This has been a year of challenge and change for
3i. Our mid-market buy-out business achieved a strong performance,
despite the faltering economic recovery. But market conditions
were particularly difficult for our technology portfolio. 3i
has responded to the challenge by restructuring its organisation
along product lines, giving clear leadership to all parts of
the business, while using its international network to help
the portfolio companies in which it invests to realise their
potential for growth.
The rigour with which we have reviewed the value of our technology
portfolio has had an impact on our net asset value, contributing
to a negative return on shareholders’ funds of 23.7% over the
year to 31 March 2003. It may be small comfort to shareholders
that this is still less than the drop in our benchmark, the
FTSE All-Share, which fell 29.8%, or the FTSE SmallCap, which
was down 33.4%. As the charts on page 1 show, we have also maintained
our record of long term outperformance. But our share price,
which proved volatile during the year, was 47% down in the year
to 31 March.
Despite the virtual closure of the market for new issues, we
achieved a strong flow of realisations: a total of nearly £1
billion, at a healthy profit over the value at which these investments
were held at the beginning of the year. Income, too, has held
up well in a difficult environment, and costs have been reduced.
The Board is recommending a final dividend of 8.6p, making a
total dividend of 13.5p, an increase of 3.8% from 13.0p last
year.
A particular strength of 3i’s business in times like these is
the balance of our three key product groups – buy-outs, growth
capital and early stage technology. Our Chief Executive, Brian
Larcombe, has carried out an extensive reorganisation of management
and investment processes to provide each with international
leadership and focus.
The buy-out business, led by Jonathan Russell, achieved some
strong realisations during the year such as Go, the low cost
airline. The benefits of local origination of investment opportunities,
sector focus and product expertise are also coming through with
new investments by the buy-out team, such as De Telefoongids.
Our growth capital investment business, for which there is a
considerable market opportunity, has received fresh impetus
under the leadership of Chris Rowlands, who has rejoined 3i
as a member of the Executive Committee.
Under the leadership of Rod Perry, our early stage technology
business is now more narrowly targeted on the sectors which
we believe will offer the best investment opportunities. It
is also focused on achieving good realisations from our existing
portfolio.
As I indicated at the half-year, there have been a number of
changes to the Board. Two executive Directors, Richard Summers
and Peter Williams, retired from the Board at the end of 2002.

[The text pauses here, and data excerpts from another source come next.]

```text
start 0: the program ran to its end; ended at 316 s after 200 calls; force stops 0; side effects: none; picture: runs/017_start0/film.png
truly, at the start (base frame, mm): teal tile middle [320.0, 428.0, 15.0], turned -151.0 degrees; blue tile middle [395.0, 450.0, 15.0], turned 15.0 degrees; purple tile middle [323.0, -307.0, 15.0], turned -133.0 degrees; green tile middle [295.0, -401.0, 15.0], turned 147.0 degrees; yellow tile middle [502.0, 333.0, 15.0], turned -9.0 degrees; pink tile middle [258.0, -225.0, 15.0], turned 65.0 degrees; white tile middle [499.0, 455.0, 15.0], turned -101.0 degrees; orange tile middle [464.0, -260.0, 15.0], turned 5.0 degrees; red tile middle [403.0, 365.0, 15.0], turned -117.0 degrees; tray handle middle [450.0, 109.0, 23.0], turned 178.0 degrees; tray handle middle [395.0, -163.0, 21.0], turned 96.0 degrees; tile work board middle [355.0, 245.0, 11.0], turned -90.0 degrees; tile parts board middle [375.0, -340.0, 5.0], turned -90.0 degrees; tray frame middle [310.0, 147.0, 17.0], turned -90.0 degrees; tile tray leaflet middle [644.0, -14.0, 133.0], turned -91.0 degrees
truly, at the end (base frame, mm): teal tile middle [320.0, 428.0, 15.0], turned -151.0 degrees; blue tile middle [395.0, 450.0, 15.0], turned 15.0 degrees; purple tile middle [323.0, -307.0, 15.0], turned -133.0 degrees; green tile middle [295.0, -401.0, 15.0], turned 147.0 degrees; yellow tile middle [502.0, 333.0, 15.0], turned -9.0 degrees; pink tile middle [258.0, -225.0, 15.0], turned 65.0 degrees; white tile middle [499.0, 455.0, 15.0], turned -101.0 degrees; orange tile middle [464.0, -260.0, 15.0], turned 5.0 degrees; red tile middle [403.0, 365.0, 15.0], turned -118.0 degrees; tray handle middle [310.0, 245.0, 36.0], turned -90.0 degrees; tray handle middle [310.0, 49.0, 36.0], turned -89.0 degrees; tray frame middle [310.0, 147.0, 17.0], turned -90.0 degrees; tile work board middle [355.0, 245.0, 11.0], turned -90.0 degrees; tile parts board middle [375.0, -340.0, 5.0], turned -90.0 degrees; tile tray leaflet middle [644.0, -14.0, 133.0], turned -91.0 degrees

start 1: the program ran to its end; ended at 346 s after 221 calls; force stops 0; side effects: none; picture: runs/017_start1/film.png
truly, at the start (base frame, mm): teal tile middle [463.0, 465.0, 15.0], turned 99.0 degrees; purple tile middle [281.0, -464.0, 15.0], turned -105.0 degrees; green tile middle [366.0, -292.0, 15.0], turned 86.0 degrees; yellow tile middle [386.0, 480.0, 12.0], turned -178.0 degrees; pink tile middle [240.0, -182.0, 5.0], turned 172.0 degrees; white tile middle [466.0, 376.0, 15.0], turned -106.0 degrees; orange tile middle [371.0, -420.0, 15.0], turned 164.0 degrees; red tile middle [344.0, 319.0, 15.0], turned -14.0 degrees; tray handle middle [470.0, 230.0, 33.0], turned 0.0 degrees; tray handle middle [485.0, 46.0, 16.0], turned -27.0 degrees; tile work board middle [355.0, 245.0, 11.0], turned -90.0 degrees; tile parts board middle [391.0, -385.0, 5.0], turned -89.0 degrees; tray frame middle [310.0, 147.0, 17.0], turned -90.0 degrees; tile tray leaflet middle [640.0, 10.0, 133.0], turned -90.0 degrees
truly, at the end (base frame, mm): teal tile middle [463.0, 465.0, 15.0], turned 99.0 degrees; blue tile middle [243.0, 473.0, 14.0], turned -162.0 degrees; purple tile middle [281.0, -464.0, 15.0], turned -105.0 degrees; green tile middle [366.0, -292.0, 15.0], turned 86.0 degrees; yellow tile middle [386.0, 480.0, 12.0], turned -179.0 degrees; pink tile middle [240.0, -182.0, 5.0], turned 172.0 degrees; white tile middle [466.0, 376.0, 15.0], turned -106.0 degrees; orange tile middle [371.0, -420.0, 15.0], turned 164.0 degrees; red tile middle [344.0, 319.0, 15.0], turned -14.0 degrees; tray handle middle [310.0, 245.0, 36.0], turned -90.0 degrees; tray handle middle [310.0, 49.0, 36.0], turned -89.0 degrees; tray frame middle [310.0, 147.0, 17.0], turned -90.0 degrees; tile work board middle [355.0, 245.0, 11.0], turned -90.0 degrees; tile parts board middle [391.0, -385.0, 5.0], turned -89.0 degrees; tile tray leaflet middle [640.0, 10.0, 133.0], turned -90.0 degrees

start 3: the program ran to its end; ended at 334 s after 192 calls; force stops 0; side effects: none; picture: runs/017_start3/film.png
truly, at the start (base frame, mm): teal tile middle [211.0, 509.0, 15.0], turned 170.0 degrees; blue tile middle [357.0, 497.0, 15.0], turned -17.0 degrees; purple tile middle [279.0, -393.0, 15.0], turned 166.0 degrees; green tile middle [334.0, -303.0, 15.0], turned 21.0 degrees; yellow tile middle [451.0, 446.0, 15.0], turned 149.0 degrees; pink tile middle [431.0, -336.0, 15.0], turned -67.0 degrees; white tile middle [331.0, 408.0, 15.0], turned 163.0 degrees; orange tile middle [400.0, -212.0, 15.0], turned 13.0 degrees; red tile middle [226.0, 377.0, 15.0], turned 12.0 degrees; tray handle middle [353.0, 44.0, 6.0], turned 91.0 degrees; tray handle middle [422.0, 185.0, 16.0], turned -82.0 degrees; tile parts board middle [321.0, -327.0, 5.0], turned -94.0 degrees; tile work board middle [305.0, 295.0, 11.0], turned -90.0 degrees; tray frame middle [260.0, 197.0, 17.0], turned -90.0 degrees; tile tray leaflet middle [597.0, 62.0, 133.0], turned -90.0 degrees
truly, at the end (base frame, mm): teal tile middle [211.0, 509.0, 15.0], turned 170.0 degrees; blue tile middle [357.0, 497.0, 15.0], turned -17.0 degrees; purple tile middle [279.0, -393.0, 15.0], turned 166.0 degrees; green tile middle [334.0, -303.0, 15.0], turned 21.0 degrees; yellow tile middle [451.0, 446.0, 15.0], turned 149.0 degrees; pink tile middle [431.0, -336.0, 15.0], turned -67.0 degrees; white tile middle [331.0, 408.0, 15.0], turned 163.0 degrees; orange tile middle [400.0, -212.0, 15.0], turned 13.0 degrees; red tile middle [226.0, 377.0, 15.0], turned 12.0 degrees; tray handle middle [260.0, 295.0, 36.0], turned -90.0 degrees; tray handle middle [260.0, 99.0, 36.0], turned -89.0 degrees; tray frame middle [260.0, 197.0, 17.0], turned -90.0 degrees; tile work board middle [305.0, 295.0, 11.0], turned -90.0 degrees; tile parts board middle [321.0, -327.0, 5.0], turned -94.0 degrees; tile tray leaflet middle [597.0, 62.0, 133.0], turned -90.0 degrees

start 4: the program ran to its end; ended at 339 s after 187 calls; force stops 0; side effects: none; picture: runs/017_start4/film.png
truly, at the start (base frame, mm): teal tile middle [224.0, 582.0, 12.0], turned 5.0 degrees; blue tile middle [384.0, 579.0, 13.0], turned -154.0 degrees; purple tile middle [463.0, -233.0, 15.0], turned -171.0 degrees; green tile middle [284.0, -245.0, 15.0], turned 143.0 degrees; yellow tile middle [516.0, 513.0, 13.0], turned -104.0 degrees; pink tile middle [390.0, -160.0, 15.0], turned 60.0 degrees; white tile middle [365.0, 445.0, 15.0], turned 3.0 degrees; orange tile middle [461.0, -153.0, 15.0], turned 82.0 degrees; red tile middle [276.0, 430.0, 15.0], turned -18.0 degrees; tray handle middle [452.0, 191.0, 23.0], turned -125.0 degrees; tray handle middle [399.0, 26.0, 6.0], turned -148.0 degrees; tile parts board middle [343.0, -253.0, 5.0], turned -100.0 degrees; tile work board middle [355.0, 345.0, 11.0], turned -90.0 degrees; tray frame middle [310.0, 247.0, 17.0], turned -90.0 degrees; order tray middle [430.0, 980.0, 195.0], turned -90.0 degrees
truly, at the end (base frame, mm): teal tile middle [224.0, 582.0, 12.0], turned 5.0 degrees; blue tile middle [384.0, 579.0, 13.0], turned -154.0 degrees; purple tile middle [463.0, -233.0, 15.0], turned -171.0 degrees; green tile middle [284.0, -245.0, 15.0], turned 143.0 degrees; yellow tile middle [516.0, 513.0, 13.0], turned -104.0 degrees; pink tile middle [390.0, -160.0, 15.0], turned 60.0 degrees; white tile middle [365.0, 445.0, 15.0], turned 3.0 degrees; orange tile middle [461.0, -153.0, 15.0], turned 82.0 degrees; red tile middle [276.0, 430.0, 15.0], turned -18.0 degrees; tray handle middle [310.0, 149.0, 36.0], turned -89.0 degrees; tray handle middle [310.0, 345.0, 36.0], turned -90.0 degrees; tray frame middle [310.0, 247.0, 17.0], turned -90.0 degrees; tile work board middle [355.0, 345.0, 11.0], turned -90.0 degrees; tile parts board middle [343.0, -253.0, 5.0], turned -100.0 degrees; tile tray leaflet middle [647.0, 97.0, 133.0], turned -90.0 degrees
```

I would like to thank them for the major part they played in
the development of 3i right through the 1980s and 1990s. Christine
Morin-Postel, who joined the Board in September as a non-executive
Director, brings a wealth of international experience in financial
services and industry and is already making an important contribution.
I would also like to pay tribute to our staff, who have shown
a high degree of energy and realism throughout the year, and
are constantly alert to good opportunities to invest.
The strength of 3i’s balance sheet and its leading positions
in the key venture capital and private equity markets mean that
the business has the robustness needed during the downturn in
markets and economic conditions. This combination also means
that 3i is well positioned to take advantage of an upturn.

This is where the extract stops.